The leaders voted to purchase a Lloyds of London cyber security liability policy from Steve Anson with Anson Insurance Agency. Anson said Lloyds is considered the most aggressive insurer in the field.

Tielke said Nebraska Department of Motor Vehicles plans to offer drivers’ license testing in Holt County two days a week and have requested a different location. Holt County currently rents a Cubby’s meeting room one day a week for testing. Tielke said officials are considering three alternate locations. Two of them, however, have little available parking, the courthouse annex and the depot building near the Cowboy Trail, according to Tielke. The third option is the city-owned community center, which he said offers ample parking. No action was taken.

Bill Babutzke, county weed superintendent, continued his quarterly report that was interrupted due to time constraints at the previous meeting. Babutzke presented an update to a cooperative agreement between the county road department and the weed authority, in addition to the existing agreement. He reported 2,292 gallons of fuel used during 2019 for spraying and shredding trees, at a cost of $4,616 to the road department; $1,200 in stump treatment chemical; an additional $17,841 chemical purchase, with half for treatment of trees. In answer to Butterfield’s questions, he said he was given a $230 per month raise by the weed board. Butterfield asked why his raise was higher than the $100 given to other county employees.

Babutzke replied, “Before I was hired, the goal was to get me up to what the foremen are and I’ve been going backwards since.”

Boshart noted the road department provides a part-time employee to assist the weed superintendent, which Babutzke confirmed.

Tielke advised the supervisors have no control over how the weed department budget is spent after it is approved, but reminded his peers to remember the issues at budget time and urged attendance at weed board meetings.

Snyder urged the other leaders to look closer at time sheets, pointing out Babutzke’s January sheet.

Boshart noted 18 hours logged, “looked for trees to shred,” and 18 hours “shredding trees.”

“That’s ridiculous,” he said.

“How am I going to know where I can run, Steve, if I don’t?” Babutzke asked. “With the snow, where a guy can shred.”

Don DeGroff discussed an issue regarding his service in the Korean War and misunderstandings that arose when an article was published about his receipt of a Quilt of Valor last year. According to DeGroff, the article submitted for publication by veterans’ service officer Ken Stenka, reported he had served in Colorado during his entire service. The Korean War veteran became visibly emotional a couple times during his presentation.

Pavlik read a letter from Stenka that was published in two county newspapers last week and a personal letter of apology from Stenka that was delivered to DeGroff’s current residence, as well as an apology from the Korean Consulate regarding misspelling of DeGroff’s name on a commendation.

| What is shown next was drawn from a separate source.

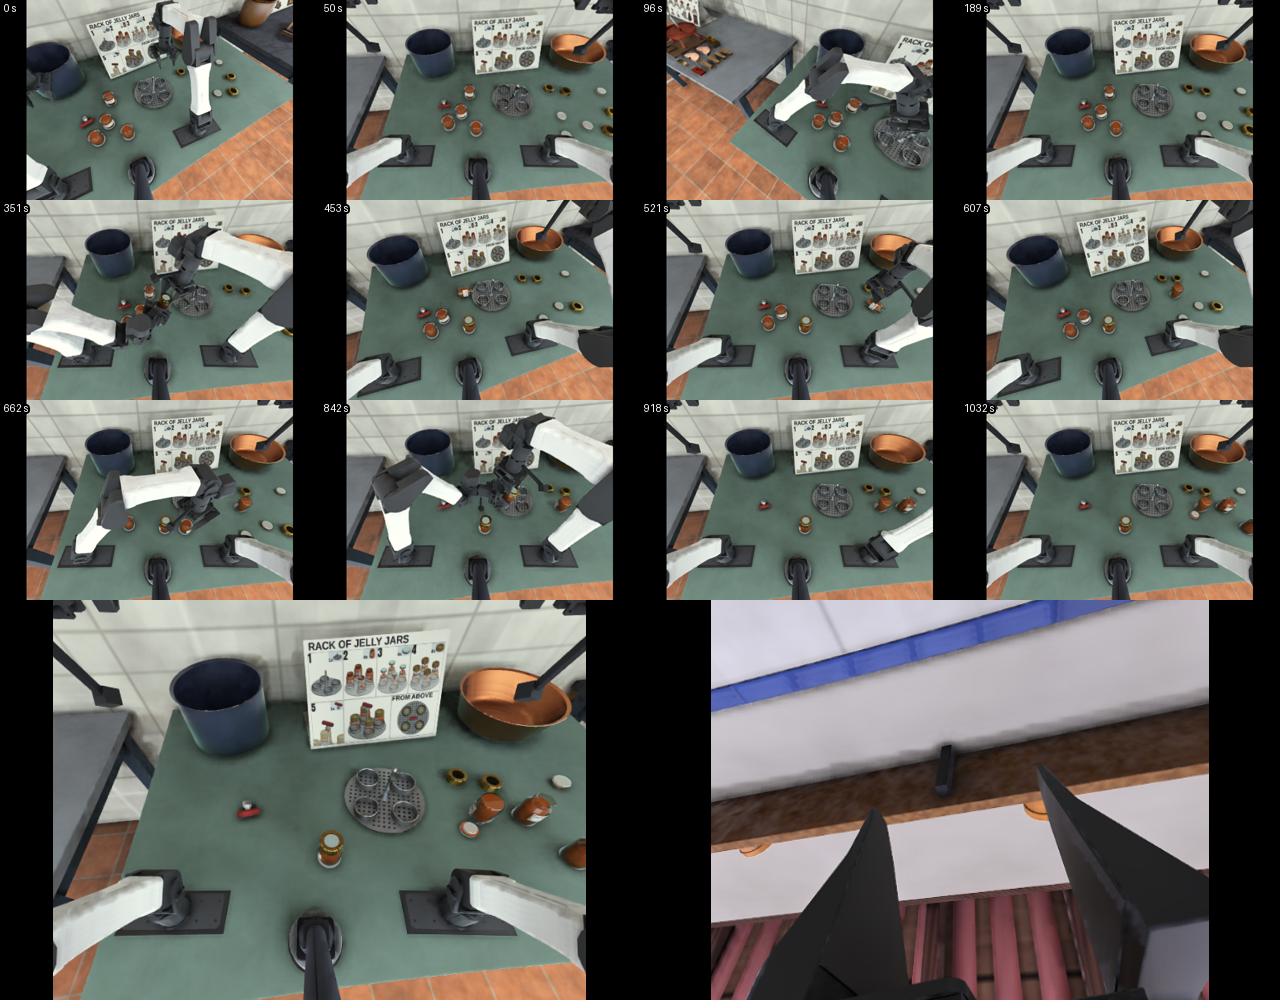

DeGroff was thanked for his service by Boshart, which drew a round of applause.

The supervisors recessed to attend Governor Pete Ricketts presentation of awards at the O’Neill fire hall, returning to the courthouse before adjourning the meeting.

In other business, the supervisors:

~Voted to begin Feb. 28 meetings early, with Board of Equalization beginning at 9 a.m., Board of Supervisors, at 9:15 a.m., with public comment to remain at 9:50; public hearing on the Chance Road vacation at 10:45 a.m .; and bids for culverts and grader blades at 11 a.m.;

~Approved 2020 county depositories;

~Voted to renew generator maintenance contract with PowerTech;

~Approved renewal agreement authorizing Tielke to sign documents with Nebraska Interactive;

~Approved two change orders for Page north culvert projects;

~Approved right-of-way permit for Allen Poessnecker to place electric cable in Atkinson Township; and

~Approved surety bond from Michael Stracke, treasurer Stuart Public Schools.